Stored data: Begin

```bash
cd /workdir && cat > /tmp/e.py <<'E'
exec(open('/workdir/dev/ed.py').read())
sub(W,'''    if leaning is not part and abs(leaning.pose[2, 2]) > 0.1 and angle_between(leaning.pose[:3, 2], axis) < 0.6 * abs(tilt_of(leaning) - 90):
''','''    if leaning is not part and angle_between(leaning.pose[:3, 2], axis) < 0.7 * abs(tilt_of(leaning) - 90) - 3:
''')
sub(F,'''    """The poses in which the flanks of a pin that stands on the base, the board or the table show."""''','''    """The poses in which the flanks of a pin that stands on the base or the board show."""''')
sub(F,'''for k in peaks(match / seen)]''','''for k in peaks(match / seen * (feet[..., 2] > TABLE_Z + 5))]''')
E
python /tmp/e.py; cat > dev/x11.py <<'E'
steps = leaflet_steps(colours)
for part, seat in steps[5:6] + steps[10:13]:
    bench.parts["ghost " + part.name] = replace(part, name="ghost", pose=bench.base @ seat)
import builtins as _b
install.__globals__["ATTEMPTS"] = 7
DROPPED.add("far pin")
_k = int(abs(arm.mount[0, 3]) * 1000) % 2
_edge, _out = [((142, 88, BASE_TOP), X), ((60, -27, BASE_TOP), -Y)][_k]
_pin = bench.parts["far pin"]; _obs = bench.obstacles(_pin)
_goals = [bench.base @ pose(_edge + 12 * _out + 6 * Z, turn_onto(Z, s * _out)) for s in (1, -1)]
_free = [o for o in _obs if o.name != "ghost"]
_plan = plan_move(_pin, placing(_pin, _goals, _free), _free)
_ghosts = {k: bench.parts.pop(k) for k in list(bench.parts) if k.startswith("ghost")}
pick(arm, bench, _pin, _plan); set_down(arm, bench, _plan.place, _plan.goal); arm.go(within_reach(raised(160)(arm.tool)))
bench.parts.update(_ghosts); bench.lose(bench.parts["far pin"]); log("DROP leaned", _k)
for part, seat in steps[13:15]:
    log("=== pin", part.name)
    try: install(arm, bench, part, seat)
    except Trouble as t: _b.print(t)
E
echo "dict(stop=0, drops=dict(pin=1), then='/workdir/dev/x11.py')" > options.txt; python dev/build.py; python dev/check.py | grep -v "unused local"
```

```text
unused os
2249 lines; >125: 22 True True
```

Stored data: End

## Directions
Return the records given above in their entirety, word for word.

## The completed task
```bash
cd /workdir && cat > /tmp/e.py <<'E'
exec(open('/workdir/dev/ed.py').read())
sub(W,'''    if leaning is not part and abs(leaning.pose[2, 2]) > 0.1 and angle_between(leaning.pose[:3, 2], axis) < 0.6 * abs(tilt_of(leaning) - 90):
''','''    if leaning is not part and angle_between(leaning.pose[:3, 2], axis) < 0.7 * abs(tilt_of(leaning) - 90) - 3:
''')
sub(F,'''    """The poses in which the flanks of a pin that stands on the base, the board or the table show."""''','''    """The poses in which the flanks of a pin that stands on the base or the board show."""''')
sub(F,'''for k in peaks(match / seen)]''','''for k in peaks(match / seen * (feet[..., 2] > TABLE_Z + 5))]''')
E
python /tmp/e.py; cat > dev/x11.py <<'E'
steps = leaflet_steps(colours)
for part, seat in steps[5:6] + steps[10:13]:
    bench.parts["ghost " + part.name] = replace(part, name="ghost", pose=bench.base @ seat)
import builtins as _b
install.__globals__["ATTEMPTS"] = 7
DROPPED.add("far pin")
_k = int(abs(arm.mount[0, 3]) * 1000) % 2
_edge, _out = [((142, 88, BASE_TOP), X), ((60, -27, BASE_TOP), -Y)][_k]
_pin = bench.parts["far pin"]; _obs = bench.obstacles(_pin)
_goals = [bench.base @ pose(_edge + 12 * _out + 6 * Z, turn_onto(Z, s * _out)) for s in (1, -1)]
_free = [o for o in _obs if o.name != "ghost"]
_plan = plan_move(_pin, placing(_pin, _goals, _free), _free)
_ghosts = {k: bench.parts.pop(k) for k in list(bench.parts) if k.startswith("ghost")}
pick(arm, bench, _pin, _plan); set_down(arm, bench, _plan.place, _plan.goal); arm.go(within_reach(raised(160)(arm.tool)))
bench.parts.update(_ghosts); bench.lose(bench.parts["far pin"]); log("DROP leaned", _k)
for part, seat in steps[13:15]:
    log("=== pin", part.name)
    try: install(arm, bench, part, seat)
    except Trouble as t: _b.print(t)
E
echo "dict(stop=0, drops=dict(pin=1), then='/workdir/dev/x11.py')" > options.txt; python dev/build.py; python dev/check.py | grep -v "unused local"
```

```text
unused os
2249 lines; >125: 22 True True
```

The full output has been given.